The $4 billion will be spent between 2015 and 2017, as the world's most popular beverage maker is facing increasing competition within the Chinese market. The company has already committed to investing $4 billion in the country through 2014.
Retuers quoted Shaun Rein, a Shanghai-based director of China Market Research Group as saying, “The beverage market is quite competitive right now and Coke is going to have to do a lot more acquisitions rather than growing through organic growth.”Coca-Cola maintains a 16 percent market share by total volume in 2012, down from 16.6 percent five years ago. Chinese consumers are beginning to shun international brands like Coca-Cola, while embracing domestic brands such as JDB whose signature Jia Duo Bao Red Can outsells Coca-Cola in may provinces, despite being twice the price.
Coca-Cola's investments in China should not come as a surprise.

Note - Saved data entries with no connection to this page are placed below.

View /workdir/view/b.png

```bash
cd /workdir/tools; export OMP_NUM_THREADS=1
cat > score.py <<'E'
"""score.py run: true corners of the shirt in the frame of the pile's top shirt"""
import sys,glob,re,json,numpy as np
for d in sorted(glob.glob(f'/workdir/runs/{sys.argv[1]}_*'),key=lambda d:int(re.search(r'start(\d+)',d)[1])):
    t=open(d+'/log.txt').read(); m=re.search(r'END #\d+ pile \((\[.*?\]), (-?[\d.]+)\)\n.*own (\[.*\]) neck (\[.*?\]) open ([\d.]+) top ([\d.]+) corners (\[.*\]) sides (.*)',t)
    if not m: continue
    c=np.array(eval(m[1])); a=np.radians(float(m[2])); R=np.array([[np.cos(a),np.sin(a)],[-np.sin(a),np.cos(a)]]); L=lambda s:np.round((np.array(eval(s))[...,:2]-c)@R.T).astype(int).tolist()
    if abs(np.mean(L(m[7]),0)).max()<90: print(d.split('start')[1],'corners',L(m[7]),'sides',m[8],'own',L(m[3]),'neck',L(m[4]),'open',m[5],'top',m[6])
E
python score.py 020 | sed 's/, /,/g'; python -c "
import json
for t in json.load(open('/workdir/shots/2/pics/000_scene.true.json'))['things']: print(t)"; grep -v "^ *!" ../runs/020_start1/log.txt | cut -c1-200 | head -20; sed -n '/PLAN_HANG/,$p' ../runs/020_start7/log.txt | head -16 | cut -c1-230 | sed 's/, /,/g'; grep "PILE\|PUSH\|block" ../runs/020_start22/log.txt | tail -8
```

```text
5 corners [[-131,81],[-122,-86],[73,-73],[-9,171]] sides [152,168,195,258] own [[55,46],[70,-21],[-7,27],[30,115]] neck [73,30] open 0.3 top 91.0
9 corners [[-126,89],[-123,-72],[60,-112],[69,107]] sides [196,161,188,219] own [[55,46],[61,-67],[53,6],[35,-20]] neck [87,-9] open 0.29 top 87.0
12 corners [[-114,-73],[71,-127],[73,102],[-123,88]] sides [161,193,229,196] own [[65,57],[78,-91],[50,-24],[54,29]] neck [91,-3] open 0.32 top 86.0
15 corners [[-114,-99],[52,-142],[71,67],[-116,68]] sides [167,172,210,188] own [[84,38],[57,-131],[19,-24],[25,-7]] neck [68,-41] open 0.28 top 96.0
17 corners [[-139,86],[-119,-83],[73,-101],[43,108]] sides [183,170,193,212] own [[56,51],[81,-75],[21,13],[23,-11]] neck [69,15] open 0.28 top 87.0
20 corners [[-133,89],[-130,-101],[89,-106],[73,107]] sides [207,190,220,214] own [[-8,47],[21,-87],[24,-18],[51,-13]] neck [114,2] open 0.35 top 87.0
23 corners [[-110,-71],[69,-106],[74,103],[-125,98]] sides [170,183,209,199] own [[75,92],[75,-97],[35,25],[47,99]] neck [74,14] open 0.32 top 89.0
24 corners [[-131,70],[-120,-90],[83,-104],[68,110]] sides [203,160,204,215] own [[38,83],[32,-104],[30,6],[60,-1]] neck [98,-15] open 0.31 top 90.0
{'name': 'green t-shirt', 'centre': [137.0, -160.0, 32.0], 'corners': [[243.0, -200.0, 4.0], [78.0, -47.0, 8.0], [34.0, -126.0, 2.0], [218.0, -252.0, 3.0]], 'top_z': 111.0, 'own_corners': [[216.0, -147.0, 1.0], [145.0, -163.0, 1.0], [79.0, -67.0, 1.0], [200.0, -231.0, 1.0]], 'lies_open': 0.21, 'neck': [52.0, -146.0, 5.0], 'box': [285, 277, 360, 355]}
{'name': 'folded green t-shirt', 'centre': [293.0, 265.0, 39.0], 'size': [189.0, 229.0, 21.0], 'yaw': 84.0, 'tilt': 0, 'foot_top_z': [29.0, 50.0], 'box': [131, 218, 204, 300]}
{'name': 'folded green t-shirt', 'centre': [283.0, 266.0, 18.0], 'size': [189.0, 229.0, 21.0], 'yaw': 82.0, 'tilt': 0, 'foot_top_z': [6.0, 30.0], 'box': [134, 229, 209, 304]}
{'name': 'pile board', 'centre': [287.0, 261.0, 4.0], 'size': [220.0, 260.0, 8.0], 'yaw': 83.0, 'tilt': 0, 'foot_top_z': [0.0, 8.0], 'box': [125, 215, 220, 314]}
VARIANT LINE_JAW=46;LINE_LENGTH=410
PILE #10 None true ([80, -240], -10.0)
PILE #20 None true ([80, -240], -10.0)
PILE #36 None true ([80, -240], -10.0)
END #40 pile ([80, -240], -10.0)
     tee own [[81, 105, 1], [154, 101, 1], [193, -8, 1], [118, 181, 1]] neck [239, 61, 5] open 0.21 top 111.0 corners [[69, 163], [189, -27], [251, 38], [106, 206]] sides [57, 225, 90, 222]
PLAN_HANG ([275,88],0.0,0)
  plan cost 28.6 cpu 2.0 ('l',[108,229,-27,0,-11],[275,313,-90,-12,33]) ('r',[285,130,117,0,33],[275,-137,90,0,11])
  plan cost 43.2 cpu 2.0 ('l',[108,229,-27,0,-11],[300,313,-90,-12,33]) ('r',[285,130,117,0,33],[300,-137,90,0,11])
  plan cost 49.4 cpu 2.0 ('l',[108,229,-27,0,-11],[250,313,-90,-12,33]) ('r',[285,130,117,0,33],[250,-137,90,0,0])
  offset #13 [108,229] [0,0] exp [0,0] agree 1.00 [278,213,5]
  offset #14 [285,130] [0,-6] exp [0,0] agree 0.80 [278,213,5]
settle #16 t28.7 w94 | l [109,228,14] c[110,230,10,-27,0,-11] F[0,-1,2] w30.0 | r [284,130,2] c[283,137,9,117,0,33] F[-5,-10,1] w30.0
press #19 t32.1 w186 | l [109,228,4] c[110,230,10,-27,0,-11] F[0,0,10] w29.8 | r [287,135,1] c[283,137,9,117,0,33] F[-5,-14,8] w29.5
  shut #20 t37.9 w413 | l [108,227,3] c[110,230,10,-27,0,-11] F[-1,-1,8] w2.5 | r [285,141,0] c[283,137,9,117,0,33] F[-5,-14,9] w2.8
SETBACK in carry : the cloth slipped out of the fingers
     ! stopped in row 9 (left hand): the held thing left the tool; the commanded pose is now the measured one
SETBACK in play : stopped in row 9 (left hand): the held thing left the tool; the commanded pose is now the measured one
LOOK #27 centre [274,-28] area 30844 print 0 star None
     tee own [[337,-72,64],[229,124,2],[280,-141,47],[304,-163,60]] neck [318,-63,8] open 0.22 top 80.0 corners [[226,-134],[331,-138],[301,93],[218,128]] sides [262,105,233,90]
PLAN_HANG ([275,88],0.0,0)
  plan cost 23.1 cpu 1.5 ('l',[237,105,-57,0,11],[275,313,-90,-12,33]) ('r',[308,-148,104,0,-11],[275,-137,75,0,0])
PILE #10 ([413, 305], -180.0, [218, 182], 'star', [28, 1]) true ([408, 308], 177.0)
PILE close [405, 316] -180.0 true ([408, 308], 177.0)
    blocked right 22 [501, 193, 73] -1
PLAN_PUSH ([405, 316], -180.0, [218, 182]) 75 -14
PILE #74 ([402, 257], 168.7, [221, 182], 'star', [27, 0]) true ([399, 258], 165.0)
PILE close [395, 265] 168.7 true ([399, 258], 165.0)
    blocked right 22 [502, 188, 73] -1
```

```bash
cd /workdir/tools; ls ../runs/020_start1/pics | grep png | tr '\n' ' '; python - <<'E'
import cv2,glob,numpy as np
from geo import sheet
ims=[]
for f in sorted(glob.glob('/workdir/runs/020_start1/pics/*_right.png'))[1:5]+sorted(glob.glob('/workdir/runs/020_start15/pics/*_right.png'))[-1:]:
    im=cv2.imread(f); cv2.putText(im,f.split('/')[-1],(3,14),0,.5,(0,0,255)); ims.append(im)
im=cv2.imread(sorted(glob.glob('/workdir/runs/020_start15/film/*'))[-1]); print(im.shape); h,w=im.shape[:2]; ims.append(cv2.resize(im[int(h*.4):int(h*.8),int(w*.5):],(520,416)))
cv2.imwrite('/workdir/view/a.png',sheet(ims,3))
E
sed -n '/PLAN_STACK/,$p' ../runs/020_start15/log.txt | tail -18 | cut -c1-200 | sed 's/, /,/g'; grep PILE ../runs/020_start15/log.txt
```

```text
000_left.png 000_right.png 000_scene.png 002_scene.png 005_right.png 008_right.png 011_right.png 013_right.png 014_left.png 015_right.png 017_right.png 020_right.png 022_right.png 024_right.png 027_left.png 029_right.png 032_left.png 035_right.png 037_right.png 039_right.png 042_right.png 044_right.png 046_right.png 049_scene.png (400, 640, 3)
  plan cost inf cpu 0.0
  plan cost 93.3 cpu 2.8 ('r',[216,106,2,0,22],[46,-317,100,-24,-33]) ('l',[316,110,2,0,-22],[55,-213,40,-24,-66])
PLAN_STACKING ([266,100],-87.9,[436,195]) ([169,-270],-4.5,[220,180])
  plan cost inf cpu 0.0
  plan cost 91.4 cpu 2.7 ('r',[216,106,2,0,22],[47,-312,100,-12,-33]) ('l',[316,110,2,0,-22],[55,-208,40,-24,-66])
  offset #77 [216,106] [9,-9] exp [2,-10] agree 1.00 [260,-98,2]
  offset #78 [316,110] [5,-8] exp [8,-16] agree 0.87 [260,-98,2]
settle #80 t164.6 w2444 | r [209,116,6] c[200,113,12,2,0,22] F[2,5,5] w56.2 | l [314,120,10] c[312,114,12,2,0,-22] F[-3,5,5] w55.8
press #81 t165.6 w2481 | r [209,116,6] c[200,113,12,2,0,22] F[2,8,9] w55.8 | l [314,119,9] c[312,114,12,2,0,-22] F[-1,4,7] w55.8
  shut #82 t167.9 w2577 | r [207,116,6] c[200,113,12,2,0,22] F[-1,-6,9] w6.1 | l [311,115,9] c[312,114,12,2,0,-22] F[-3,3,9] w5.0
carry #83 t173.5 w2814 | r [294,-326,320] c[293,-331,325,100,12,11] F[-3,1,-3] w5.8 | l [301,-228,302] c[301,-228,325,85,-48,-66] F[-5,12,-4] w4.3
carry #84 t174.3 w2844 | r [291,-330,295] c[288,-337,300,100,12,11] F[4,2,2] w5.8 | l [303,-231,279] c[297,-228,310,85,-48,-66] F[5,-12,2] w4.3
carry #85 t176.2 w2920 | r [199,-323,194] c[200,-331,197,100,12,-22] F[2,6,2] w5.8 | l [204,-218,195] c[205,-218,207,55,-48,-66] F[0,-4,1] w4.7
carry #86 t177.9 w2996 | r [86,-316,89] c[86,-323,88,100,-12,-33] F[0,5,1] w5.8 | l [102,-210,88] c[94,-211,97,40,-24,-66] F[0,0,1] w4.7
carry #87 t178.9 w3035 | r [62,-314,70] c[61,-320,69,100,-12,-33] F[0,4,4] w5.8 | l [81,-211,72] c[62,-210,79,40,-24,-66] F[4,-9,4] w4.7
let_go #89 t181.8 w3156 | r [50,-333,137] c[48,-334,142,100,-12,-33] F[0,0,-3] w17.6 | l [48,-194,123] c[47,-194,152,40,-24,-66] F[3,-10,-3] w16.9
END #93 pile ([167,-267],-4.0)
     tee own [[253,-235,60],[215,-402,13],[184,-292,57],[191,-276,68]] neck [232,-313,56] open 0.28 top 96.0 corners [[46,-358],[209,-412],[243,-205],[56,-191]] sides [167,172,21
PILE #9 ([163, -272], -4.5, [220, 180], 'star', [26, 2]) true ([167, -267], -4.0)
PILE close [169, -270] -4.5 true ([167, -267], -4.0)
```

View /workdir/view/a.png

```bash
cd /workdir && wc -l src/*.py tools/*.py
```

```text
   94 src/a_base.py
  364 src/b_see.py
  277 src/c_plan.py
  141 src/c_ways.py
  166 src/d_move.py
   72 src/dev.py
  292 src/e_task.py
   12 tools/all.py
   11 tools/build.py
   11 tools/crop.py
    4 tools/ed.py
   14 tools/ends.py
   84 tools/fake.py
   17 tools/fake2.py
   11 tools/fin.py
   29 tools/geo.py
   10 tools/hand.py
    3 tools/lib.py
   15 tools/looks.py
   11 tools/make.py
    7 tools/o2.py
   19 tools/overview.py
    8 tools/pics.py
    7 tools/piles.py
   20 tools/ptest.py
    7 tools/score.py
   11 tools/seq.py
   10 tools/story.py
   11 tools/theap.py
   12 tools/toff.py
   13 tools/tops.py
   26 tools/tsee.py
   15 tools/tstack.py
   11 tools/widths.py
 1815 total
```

According to Market Research, the Chinese carbonated soft drink market is expected to appreciate at a compounded annual growth rate of 3.5 percent throughout 2012 to 2017.Coca-Cola's competitors are also heavily investing in the Chinese market. PepsiCo PEP plans to open 10 to 12 new plants in China over the next few years with a $3.5 billion investment.
Coca-Cola joins the ranks of many American beverage and food companies that are looking at China to fuel future earnings. Starbucks SBUX considers China one of its fastest and most important markets with over 3,000 stores. Yum! Brands YUM is the largest restaurant chain in the Chinese market through its thousands of KFC and Pizza Hut stores across the country.